RADAR KUDUS — Pemerintah tengah merancang langkah strategis baru terkait keberlanjutan Program Makan Bergizi Gratis (MBG).
Demi menjaga keberlanjutan fiskal dan mendorong tata kelola yang lebih akuntabel, muncul rencana untuk memangkas alokasi anggaran program unggulan tersebut hingga mencapai Rp50 triliun.
Langkah efisiensi ini diprediksi akan membawa penyesuaian signifikan, baik dari segi jumlah sasaran penerima manfaat maupun mekanisme operasional di lapangan.
Baca Juga: Dipengaruhi Sentimen Global dan Pidato Presiden, Rupiah Kembali Tembus Level Rp18.000 per Dolar AS
Berdasarkan dokumen internal yang dikutip oleh Reuters, pengurangan anggaran ini berpotensi mengoreksi target jumlah penerima manfaat dari yang semula direncanakan sebanyak 62,5 juta orang menjadi sekitar 49 juta orang.
Kendati demikian, angka-angka tersebut belum bersifat absolut karena keputusan final masih dalam tahap pembahasan intensif di tingkat kementerian dan lembaga terkait.

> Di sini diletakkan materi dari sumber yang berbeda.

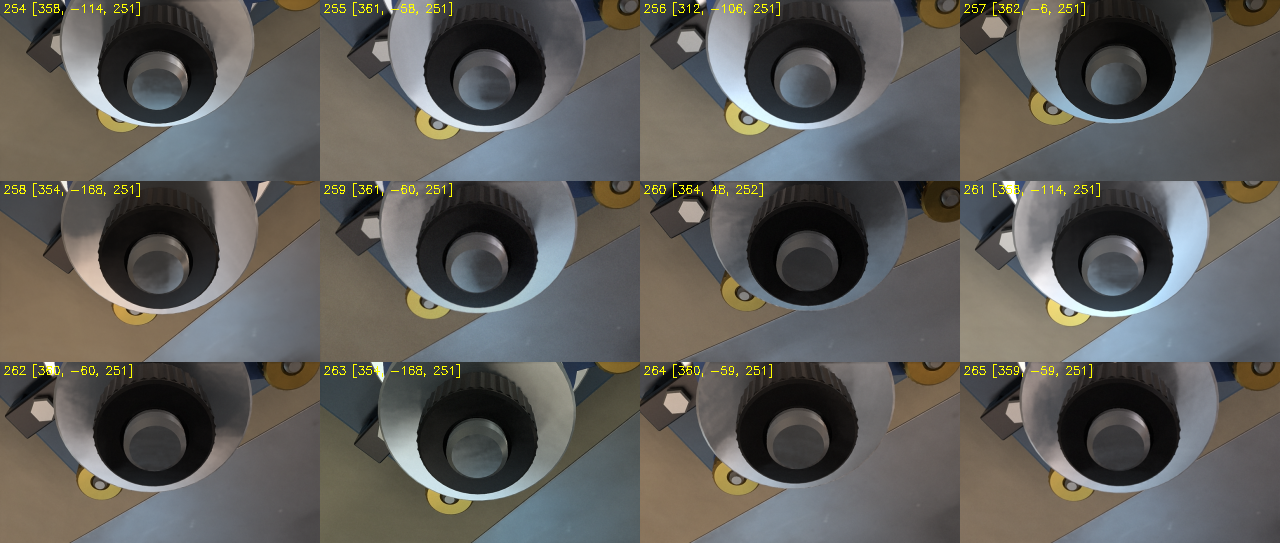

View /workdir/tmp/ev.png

Sebagai bagian dari pengetatan anggaran, pemerintah juga dilaporkan tengah mempertimbangkan untuk menghentian sementara proyek penambahan ribuan unit dapur MBG baru di berbagai wilayah.

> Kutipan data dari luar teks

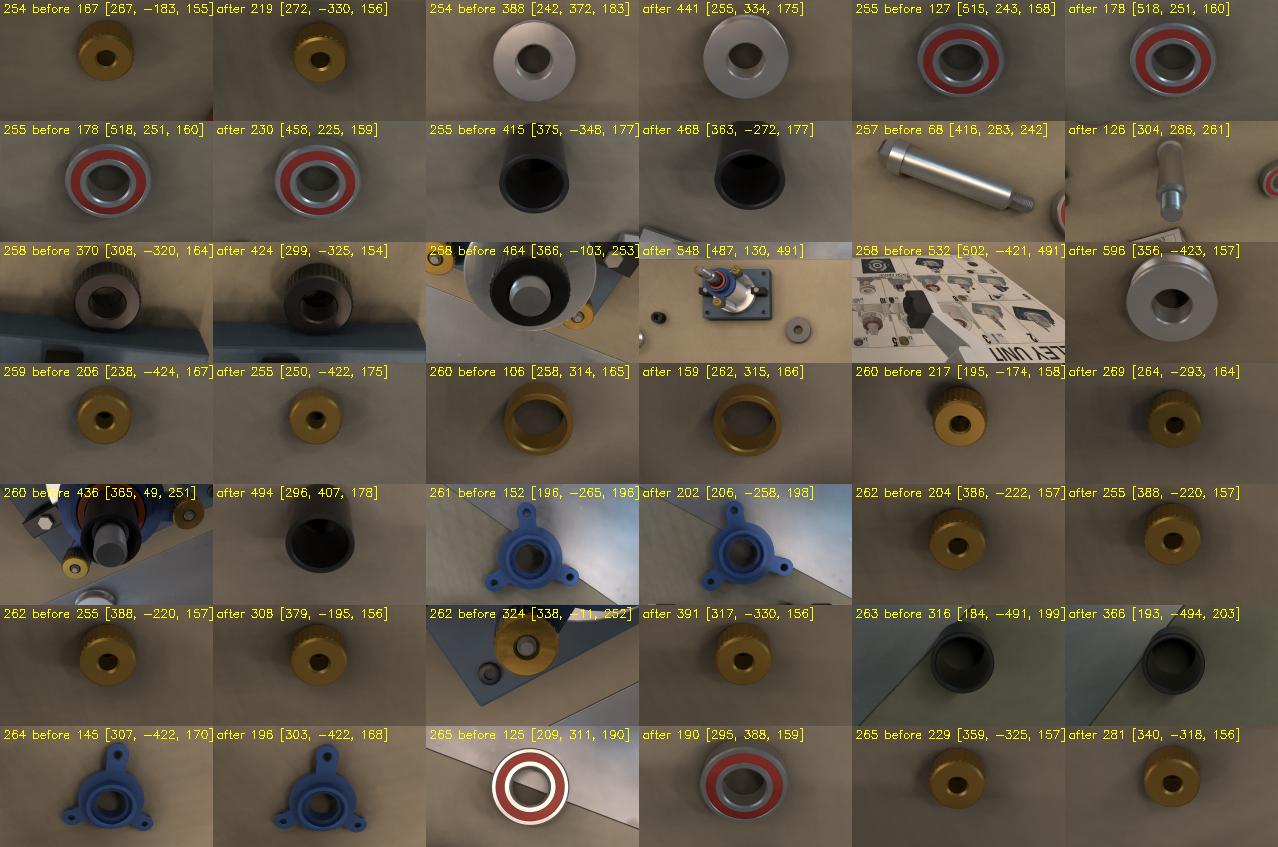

Langkah ini diambil agar sisa anggaran yang ada dapat difokuskan sepenuhnya untuk meningkatkan mutu dan efektivitas distribusi program yang sudah berjalan.
Usulan Prioritas Pasien TBC Menjadi Sorotan DPR
Di tengah wacana pemangkasan dana tersebut, tantangan baru muncul dari sisi perluasan cakupan medis. Kementerian Kesehatan (Kemenkes) mengusulkan agar para pasien yang terinfeksi Tuberkulosis (TBC) turut dimasukkan ke dalam kelompok prioritas penerima manfaat Makan Bergizi Gratis.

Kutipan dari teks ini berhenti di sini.